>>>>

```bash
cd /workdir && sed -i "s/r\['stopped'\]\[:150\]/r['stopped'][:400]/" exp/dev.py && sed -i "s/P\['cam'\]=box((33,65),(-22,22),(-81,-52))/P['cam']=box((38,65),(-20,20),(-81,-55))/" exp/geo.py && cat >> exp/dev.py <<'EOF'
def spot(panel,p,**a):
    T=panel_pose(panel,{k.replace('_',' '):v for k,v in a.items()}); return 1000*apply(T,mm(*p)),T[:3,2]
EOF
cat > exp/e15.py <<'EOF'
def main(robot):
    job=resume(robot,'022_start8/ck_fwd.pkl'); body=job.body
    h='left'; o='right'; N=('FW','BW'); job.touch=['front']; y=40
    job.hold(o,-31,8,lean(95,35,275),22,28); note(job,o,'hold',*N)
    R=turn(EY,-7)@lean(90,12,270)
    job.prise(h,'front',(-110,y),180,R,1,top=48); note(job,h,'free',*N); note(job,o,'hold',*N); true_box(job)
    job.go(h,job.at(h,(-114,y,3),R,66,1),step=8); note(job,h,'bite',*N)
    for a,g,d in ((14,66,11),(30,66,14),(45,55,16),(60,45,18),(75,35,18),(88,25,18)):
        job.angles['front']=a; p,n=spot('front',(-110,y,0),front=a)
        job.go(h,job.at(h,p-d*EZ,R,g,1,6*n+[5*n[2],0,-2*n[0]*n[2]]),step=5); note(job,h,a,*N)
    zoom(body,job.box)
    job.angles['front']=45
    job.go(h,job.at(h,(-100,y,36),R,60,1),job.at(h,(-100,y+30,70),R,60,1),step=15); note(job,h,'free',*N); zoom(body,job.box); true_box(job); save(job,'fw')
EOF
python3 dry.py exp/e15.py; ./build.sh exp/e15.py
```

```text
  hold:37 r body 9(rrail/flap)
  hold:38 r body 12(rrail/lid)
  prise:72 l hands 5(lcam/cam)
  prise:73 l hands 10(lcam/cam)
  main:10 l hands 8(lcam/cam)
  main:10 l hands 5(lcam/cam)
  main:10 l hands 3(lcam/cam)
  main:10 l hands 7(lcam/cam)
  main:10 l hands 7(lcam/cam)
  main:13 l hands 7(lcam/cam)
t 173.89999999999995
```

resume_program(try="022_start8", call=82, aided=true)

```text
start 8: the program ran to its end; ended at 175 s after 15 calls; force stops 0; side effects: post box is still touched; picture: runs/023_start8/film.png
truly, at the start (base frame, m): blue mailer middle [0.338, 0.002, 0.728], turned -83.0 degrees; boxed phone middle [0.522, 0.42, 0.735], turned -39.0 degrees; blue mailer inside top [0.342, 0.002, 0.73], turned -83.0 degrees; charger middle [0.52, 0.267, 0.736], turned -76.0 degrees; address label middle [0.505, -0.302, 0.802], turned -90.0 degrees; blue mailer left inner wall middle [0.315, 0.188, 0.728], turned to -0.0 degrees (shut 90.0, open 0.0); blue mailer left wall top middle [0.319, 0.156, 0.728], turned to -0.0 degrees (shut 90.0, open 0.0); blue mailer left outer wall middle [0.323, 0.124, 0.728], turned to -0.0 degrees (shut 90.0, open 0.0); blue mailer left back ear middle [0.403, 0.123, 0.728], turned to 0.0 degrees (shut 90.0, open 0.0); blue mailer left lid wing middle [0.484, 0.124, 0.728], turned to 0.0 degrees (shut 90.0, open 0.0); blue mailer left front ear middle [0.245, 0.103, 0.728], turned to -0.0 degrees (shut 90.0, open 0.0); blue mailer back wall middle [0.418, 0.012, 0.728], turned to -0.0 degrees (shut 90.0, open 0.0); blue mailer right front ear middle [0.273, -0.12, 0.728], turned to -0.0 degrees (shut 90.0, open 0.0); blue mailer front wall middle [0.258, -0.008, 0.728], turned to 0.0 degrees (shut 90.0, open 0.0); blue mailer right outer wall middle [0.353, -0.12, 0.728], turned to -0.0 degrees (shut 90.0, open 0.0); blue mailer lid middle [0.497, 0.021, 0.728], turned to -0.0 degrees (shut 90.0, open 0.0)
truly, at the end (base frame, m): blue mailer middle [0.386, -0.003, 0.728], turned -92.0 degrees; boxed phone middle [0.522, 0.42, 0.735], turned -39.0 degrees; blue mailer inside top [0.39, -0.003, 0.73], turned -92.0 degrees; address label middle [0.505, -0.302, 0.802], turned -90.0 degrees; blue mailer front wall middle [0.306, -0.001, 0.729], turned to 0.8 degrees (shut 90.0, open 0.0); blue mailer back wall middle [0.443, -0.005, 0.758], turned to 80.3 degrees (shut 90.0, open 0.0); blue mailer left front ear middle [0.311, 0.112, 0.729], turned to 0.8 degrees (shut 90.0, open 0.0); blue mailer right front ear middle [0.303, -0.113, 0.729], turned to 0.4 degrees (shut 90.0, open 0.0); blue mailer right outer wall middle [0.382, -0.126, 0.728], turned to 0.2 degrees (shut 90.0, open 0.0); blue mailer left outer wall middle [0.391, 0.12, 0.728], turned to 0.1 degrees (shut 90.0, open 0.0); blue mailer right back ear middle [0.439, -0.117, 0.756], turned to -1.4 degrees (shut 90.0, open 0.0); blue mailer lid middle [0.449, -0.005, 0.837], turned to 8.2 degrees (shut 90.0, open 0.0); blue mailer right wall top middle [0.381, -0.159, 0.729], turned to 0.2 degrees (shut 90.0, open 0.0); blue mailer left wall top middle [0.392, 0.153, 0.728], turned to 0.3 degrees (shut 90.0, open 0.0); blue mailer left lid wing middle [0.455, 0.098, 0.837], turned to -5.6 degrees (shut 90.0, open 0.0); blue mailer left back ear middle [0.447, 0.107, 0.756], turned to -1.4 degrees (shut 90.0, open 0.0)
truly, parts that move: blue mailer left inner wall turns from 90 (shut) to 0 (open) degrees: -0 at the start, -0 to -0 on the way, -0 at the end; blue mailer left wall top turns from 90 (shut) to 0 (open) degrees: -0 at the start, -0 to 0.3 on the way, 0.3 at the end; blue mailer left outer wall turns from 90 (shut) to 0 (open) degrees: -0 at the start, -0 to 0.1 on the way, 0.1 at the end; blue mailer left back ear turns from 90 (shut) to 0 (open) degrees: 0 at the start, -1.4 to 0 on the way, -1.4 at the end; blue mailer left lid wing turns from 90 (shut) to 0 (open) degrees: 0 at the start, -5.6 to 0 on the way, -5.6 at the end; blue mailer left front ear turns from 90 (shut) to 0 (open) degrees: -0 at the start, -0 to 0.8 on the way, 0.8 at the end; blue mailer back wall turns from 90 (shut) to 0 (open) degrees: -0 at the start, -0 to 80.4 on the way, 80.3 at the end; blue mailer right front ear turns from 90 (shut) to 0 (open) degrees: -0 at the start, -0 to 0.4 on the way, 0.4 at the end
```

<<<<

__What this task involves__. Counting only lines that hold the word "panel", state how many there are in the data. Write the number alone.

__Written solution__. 2